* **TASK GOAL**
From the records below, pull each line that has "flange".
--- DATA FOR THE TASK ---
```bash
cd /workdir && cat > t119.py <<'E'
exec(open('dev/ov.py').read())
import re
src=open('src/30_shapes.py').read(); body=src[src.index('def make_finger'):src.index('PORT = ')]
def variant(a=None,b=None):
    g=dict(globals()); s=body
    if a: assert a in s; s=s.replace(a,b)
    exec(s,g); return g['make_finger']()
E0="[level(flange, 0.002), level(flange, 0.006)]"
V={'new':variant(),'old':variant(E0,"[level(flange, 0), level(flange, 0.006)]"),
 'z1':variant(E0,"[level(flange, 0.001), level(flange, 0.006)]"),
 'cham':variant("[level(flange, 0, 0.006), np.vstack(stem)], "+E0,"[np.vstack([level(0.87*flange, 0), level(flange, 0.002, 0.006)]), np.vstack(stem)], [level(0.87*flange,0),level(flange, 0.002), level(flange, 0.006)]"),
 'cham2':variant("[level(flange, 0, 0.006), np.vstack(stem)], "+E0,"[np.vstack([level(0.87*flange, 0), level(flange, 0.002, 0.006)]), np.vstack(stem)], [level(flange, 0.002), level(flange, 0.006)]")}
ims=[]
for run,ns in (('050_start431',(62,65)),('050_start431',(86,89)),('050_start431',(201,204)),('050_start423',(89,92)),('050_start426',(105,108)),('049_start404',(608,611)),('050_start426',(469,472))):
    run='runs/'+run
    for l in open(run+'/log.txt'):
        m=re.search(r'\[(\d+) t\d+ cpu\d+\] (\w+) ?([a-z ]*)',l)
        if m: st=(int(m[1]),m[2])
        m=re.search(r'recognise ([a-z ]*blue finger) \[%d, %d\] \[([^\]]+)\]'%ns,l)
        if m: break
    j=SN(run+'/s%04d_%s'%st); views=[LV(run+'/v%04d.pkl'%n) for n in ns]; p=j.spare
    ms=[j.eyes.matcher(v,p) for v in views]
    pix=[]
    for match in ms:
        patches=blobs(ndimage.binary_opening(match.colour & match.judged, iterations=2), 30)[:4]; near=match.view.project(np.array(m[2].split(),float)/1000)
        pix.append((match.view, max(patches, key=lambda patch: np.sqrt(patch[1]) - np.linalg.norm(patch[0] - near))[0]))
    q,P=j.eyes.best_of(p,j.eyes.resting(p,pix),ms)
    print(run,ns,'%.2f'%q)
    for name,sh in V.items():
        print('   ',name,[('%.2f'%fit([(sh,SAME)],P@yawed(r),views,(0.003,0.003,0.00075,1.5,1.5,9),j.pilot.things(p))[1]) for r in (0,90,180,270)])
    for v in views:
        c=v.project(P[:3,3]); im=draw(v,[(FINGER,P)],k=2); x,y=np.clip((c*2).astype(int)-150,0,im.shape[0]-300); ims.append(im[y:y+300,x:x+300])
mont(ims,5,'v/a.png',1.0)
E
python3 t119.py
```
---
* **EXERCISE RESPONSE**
E0="[level(flange, 0.002), level(flange, 0.006)]"
V={'new':variant(),'old':variant(E0,"[level(flange, 0), level(flange, 0.006)]"),
 'z1':variant(E0,"[level(flange, 0.001), level(flange, 0.006)]"),
 'cham':variant("[level(flange, 0, 0.006), np.vstack(stem)], "+E0,"[np.vstack([level(0.87*flange, 0), level(flange, 0.002, 0.006)]), np.vstack(stem)], [level(0.87*flange,0),level(flange, 0.002), level(flange, 0.006)]"),
 'cham2':variant("[level(flange, 0, 0.006), np.vstack(stem)], "+E0,"[np.vstack([level(0.87*flange, 0), level(flange, 0.002, 0.006)]), np.vstack(stem)], [level(flange, 0.002), level(flange, 0.006)]")}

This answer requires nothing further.